What did Marilyn want us to see? Well, of course we’ll never really know, and that is an enormous part of Marilyn’s power. You can see this in her work in front of the camera, as a brilliant, creative photographer’s model, with, among other greats, Andre de Dienes, Eve Arnold, Milton H. Greene, Bruce Davidson, Richard Avedon, Erich Hartman, George Barris, Bert Stern, Phil Stern, Henri Cartier-Bresson, Dennis Stock, Philippe Halsman, Elliott Erwitt, Douglas Kirkland, and Inge Morath (who shot some of the more powerful photos of Marilyn alone and with her husband Arthur Miller as their relationship was disintegrating — and, who, interestingly, became Miller’s next wife). Morath loved photographing Marilyn. Most photographers did. As Eve Arnold said:



I never knew anyone who even came close to Marilyn in natural ability to use both photographer and still camera. She was special in this, and for me there has been no one like her before or after. She has remained the measuring rod by which I have — unconsciously — judged other subjects.

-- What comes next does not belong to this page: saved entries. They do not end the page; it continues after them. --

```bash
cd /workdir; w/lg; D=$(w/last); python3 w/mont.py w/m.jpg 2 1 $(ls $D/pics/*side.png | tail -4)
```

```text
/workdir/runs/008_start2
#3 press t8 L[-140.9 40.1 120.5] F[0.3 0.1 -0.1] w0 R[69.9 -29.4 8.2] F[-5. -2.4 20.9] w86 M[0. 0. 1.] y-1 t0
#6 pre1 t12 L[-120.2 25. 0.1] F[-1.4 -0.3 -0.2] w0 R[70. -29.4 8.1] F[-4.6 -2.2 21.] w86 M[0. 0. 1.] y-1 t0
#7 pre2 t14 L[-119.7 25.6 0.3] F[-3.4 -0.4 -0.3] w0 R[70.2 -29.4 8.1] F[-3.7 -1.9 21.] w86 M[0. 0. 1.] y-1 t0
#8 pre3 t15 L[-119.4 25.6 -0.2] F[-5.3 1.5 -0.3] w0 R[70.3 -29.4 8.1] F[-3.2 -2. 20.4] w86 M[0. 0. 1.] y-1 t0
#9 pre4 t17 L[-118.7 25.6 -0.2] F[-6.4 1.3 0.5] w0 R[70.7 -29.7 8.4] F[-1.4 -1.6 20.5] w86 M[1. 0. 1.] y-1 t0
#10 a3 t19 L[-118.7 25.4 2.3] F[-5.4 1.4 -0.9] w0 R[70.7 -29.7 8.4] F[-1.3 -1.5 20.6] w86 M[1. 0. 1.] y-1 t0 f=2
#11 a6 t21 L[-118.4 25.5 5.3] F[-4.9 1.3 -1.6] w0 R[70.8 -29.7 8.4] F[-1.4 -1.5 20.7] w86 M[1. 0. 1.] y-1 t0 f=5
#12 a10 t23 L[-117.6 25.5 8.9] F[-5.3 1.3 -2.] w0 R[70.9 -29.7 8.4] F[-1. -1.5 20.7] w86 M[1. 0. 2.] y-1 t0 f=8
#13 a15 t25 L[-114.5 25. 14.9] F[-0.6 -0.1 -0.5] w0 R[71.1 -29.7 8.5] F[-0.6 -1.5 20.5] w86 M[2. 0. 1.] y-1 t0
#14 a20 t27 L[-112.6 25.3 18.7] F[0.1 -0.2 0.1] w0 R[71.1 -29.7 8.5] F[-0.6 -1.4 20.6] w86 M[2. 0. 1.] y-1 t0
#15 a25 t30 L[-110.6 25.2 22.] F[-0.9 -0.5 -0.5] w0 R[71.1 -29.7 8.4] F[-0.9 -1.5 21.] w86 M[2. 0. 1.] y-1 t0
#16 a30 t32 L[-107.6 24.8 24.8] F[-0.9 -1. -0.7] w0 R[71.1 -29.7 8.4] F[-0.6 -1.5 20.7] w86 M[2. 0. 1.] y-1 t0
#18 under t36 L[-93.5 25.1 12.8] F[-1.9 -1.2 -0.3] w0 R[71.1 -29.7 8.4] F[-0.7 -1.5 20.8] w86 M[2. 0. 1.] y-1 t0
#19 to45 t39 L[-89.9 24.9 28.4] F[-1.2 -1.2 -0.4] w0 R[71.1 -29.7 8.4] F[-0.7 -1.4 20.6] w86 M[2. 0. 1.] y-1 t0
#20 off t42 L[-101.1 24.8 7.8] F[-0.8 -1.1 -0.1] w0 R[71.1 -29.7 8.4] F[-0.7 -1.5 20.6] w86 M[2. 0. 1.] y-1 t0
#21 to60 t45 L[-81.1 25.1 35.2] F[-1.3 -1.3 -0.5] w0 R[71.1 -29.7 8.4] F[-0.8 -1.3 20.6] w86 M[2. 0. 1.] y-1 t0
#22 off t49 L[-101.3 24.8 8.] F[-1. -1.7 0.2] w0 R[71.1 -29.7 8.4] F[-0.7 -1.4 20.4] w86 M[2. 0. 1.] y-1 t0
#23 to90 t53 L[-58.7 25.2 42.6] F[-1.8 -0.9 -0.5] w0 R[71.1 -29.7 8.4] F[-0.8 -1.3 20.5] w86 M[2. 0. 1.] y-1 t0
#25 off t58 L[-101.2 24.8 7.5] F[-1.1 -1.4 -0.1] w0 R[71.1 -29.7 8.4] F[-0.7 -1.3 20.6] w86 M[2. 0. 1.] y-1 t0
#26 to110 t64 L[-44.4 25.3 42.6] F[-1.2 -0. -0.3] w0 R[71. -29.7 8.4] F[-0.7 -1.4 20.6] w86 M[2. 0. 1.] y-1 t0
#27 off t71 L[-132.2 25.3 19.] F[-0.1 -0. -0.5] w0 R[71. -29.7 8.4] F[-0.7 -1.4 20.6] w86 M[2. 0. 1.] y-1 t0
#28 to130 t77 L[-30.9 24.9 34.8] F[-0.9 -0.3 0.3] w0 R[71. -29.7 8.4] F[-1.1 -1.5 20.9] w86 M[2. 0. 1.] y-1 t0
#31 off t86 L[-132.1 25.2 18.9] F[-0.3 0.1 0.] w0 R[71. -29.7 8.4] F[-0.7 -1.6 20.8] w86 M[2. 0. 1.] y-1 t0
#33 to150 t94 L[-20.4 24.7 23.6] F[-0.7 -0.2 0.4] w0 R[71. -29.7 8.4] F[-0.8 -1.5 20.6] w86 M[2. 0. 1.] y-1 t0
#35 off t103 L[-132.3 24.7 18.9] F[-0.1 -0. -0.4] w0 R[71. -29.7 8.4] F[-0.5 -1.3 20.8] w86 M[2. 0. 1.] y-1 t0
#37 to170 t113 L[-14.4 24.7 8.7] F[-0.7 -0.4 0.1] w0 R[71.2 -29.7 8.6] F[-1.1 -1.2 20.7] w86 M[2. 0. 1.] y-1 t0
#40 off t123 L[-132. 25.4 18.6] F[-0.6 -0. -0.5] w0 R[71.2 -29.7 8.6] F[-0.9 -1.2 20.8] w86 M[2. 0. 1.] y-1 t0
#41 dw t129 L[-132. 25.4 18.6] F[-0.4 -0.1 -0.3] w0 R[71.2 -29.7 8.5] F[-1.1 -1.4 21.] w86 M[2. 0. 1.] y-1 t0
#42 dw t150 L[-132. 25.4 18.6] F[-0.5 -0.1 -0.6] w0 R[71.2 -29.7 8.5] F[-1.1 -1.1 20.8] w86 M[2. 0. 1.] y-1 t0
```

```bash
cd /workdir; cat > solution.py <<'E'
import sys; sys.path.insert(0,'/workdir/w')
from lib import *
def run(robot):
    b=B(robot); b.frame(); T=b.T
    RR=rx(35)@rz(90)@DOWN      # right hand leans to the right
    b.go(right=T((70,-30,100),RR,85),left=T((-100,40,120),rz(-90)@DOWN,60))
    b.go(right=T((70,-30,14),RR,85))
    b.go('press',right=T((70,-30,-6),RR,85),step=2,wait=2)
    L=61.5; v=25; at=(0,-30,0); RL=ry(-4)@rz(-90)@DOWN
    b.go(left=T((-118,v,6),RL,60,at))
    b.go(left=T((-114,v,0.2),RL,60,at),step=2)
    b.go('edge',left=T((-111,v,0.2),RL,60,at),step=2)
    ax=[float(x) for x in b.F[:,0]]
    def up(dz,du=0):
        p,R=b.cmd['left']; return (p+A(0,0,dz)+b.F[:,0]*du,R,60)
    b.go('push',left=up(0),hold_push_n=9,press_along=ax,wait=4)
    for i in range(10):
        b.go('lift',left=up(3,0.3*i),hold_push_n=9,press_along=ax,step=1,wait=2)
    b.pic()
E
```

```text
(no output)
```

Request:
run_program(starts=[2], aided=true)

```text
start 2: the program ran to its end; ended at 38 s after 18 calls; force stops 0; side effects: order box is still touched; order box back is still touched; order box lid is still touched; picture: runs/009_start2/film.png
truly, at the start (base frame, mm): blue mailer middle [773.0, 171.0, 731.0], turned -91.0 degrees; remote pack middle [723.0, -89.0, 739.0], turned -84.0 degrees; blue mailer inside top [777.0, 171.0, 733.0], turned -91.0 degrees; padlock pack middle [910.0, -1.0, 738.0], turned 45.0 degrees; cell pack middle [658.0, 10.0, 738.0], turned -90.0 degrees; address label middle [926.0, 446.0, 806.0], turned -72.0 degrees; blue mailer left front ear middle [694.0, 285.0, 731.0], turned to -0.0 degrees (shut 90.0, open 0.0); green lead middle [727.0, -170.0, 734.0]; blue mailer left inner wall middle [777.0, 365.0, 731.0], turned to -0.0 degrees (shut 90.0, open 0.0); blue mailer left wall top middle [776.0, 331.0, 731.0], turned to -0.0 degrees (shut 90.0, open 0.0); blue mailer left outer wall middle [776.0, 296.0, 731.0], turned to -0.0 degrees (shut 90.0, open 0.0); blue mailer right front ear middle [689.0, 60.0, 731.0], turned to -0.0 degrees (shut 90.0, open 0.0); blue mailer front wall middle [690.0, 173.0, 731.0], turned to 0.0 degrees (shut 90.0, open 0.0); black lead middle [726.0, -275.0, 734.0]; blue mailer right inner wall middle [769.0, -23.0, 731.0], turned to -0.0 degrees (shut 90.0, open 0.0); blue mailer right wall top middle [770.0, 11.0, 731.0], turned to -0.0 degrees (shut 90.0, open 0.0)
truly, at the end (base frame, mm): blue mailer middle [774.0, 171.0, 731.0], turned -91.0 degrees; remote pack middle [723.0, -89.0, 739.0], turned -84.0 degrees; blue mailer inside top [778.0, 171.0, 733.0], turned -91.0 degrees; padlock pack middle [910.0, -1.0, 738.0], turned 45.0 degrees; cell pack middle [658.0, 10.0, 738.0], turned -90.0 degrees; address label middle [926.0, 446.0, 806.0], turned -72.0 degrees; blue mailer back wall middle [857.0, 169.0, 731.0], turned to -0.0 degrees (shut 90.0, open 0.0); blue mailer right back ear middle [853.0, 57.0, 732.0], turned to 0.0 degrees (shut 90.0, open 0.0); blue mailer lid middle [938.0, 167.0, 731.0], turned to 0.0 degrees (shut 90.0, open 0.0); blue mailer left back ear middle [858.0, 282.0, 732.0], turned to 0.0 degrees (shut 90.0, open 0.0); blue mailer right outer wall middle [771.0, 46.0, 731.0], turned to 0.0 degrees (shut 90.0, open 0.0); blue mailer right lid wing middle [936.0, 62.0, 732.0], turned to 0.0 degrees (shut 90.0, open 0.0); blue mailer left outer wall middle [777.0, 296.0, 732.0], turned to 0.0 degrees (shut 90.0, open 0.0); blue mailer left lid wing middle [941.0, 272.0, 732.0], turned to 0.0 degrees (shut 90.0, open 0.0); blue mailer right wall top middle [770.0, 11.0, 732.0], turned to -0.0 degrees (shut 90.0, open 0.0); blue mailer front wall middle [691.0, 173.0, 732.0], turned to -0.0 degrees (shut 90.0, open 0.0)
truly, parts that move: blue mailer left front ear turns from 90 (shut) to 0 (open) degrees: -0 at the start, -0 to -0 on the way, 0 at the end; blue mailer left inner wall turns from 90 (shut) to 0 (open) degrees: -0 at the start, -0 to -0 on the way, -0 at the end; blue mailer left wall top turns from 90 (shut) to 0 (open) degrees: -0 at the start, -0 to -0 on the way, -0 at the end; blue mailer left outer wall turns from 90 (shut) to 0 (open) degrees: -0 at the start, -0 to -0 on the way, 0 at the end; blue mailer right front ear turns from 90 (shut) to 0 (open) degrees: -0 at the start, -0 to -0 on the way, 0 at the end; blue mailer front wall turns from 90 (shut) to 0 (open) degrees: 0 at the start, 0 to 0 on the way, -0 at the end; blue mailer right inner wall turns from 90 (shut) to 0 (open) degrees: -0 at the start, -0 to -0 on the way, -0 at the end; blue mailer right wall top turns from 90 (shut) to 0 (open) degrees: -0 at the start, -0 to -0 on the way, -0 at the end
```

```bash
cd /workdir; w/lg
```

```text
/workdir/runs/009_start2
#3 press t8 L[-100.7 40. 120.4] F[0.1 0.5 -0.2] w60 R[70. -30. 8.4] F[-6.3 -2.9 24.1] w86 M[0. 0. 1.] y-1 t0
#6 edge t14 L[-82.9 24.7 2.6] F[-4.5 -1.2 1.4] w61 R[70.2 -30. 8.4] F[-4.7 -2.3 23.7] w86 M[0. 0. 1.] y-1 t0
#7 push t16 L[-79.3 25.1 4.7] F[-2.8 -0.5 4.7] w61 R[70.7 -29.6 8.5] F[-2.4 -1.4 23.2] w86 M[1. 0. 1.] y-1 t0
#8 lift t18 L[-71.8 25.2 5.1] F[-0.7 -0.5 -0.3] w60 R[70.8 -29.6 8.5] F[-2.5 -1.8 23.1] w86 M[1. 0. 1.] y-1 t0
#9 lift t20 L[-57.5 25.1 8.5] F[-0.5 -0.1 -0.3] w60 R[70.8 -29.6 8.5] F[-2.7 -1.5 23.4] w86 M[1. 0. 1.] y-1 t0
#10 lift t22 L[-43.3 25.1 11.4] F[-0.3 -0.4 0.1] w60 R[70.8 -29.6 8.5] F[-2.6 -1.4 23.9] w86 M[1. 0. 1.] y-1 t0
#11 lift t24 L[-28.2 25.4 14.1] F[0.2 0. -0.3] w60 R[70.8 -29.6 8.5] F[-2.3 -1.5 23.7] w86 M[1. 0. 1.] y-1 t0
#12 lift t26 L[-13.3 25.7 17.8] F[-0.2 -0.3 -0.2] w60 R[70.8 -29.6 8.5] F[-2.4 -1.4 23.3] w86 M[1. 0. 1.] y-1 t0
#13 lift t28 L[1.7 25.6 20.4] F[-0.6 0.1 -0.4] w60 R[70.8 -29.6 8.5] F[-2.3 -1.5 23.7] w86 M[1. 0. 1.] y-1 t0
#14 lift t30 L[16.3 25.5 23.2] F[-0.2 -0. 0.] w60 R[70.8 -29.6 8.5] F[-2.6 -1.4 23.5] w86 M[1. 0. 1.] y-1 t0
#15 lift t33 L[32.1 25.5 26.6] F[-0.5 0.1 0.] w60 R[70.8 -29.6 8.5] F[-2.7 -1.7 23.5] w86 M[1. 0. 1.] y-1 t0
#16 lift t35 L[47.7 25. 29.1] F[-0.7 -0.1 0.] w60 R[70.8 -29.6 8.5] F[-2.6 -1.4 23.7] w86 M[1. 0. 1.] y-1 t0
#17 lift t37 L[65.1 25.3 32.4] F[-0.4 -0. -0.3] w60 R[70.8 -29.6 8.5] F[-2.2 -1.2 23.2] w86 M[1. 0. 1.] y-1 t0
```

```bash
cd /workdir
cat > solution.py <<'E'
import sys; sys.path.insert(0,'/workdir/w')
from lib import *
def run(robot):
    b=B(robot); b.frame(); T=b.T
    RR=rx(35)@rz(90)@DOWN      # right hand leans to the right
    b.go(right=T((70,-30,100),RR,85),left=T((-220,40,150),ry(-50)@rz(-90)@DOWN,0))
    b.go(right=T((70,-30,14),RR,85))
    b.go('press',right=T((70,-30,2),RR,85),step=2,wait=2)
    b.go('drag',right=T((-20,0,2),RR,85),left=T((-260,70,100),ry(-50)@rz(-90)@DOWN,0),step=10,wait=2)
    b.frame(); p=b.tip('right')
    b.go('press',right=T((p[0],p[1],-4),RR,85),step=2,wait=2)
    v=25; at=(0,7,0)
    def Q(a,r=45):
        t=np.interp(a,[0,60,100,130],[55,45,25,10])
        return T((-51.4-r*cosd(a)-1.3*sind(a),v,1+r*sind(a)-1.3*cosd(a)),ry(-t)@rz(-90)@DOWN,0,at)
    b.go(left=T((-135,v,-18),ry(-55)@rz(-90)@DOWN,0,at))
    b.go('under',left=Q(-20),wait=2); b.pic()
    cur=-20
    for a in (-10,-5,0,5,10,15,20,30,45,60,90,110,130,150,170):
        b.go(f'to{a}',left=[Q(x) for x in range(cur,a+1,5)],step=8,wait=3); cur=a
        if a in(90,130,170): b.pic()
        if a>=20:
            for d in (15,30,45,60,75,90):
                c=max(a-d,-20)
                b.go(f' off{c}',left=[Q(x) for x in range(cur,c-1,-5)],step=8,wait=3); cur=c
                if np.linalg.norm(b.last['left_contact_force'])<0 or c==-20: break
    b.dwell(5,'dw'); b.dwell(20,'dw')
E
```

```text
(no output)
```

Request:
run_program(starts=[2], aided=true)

Marilyn died young and beautiful, but she still inspires, beguiles, and offers new gifts, like that cheap blanket I encountered in the middle of nowhere. I hope that blanket is keeping someone warm at night, as Marilyn famously claimed her work failed to do: “A career is wonderful, but you can't curl up with it on a cold night.” But thank God for that career — the movies, the photographs, the life. Even after tragically expiring on that lonely mattress, nude, in her rather humble Beverly Hills hacienda, she never lost her mythic power. In her last picture, The Misfits, Montgomery Clift’s cowboy poignantly and revealingly tells Marilyn’s Roslyn, “Don't you let them grind you up. Hear?” Decades later, we still hear you, Monty. 


¤


Kim Morgan is a film and culture writer who has written for numerous publications, including, Salon, LA Weekly, GQ, and Playboy.